Floods: Occurrence and Distribution
Floods are among Earth's most common – and most destructive – natural hazards. A flood occurs when water inundates land that’s normally dry. It is an overflow of water from lakes, rivers or oceans that submerges nearby land. Water levels in lakes and rivers fluctuate dramatically due to seasonal shifts in inflow water volume and the rate of evaporation. Any region where rain falls is vulnerable to floods – although rain is not the only impetus. There are few places on Earth where people need not be concerned about flooding. Most floods take hours or even days to develop, giving residents ample time to prepare or evacuate. Others generate quickly and with little warning. Such floods, which are called flash floods, can be extremely dangerous, instantly turning a babbling brook into a thundering wall of water and sweeping everything in its path downstream.
The most common cause of flooding is the incapability of watercourses to drain away water during an unusually heavy rainfall. Floods however, are not always caused by heavy rainfall. They can result from other natural or man-made phenomena. For instance, inundation in coastal areas can be caused by a storm surge associated with a tropical cyclone, a tsunami or a high tide, particularly when the rivers are flowing at a higher than normal river level. Inundation of normally dry areas can be caused by dam failure, triggered for example by an earthquake.
Other factors which may contribute to flooding include:
· Rivers or streams overflowing their banks.
· Encroachment of encroaches land areas by sea-water during high tides.
· Excessive rain (coupled with poor drainage system)
· A ruptured dam or levee
· Ground cover and topography
· Rapid ice melting in the mountains
· An unfortunately placed beaver dam
Flooding can also occur due to an earthquake triggered landslide blocking the channel, or when such a temporary dam is swept away due to increasing water level. Coastal flooding occurs when a large storm or tsunami causes the sea to surge inland.
Disaster experts classify floods according to the likelihood of their temporal occurrence. A hundred-year flood, for example, is an extremely large, destructive event that would theoretically be expected to happen only once every century. But this is a theoretical number. In reality, this classification means there is a one-percent chance that such a flood could happen in any given year.
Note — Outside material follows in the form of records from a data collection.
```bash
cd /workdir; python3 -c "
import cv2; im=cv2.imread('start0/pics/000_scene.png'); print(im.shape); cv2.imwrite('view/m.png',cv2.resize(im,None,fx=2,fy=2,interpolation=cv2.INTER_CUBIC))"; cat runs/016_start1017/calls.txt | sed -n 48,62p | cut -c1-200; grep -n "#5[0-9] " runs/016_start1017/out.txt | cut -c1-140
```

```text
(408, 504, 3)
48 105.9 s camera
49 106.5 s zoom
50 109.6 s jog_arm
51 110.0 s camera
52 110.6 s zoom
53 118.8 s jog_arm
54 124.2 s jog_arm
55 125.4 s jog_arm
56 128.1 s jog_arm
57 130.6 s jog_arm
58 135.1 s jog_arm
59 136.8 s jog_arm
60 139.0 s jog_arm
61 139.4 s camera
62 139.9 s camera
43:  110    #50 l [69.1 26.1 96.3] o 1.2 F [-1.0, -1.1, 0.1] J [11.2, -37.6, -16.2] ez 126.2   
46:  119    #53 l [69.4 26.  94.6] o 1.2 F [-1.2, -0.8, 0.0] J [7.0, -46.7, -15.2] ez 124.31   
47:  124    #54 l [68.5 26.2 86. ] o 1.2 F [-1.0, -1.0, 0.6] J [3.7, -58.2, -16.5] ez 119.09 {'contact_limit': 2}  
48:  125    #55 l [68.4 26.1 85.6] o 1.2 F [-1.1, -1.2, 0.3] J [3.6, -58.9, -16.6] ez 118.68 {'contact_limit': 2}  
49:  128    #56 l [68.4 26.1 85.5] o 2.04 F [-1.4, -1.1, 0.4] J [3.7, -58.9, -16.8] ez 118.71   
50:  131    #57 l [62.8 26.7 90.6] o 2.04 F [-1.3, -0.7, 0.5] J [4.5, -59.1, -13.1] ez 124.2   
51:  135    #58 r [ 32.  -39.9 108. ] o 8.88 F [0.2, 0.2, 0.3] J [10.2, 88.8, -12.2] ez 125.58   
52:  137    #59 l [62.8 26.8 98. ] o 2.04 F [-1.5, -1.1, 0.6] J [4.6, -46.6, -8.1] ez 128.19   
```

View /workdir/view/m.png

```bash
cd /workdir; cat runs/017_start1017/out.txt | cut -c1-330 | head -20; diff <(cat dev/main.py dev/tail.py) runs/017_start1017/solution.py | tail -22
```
Over recent decades, possibly due to global climate change, hundred-year floods have been occurring worldwide with frightening regularity. Highly advanced computer modeling of the terrain allows authorities engaged in disaster management to predict with amazing accuracy where floods will occur and how severe they are likely to be. Many governments mandate that residents of flood-prone areas purchase flood insurance and build flood-resistant structures. Massive efforts to mitigate and redirect inevitable floods have resulted in some of the most ambitious engineering efforts ever seen. These include building extensive levee system and massive dikes and dams.
IMPACT OF FLOODING:
Moving water has remarkable destructive power. When a river overflows its banks or the sea drives inland, structures poorly equipped to withstand the water’s strength are no match. Bridges, houses, trees, and cars can be swept away. The erosive force of moving water can drag and carry away the material constituting the foundation of a building, causing it to crack and tumble. In the US, even with advanced disaster management systems in place, floods cause an annual damage to property and infrastructure worth about $6 billion, and kill on average 140 people. Coastal flooding alone caused some $3 trillion damage worldwide in 2007. The world’s worst floods have occurred in Yellow River valley of China, where millions of people have perished in floods during the last century. India’s vulnerability to severe flooding during monsoons is demonstrated year after year, with the season invariably ending in significant loss of life and property. One research study for the period 1978-2006 based on official data reports that there were 2,443 flood events that led to the death of nearly 45,000 people and caused economic losses worth US $16 billion.
The same story is playing out this year too. Residents of five States are currently struggling to cope with the effects of intense rainfall. Floods in Bihar have claimed over 350 lives and rendered more than 12 million people homeless. Many of those lucky to have been rescued owe it to the National Disaster Response Force. Most flood destruction is attributable to humans' desire to live near picturesque coastlines and in river valleys. Aggravating the problem is a tendency for developers to backfill and build on wetlands that would otherwise act as natural flood buffers.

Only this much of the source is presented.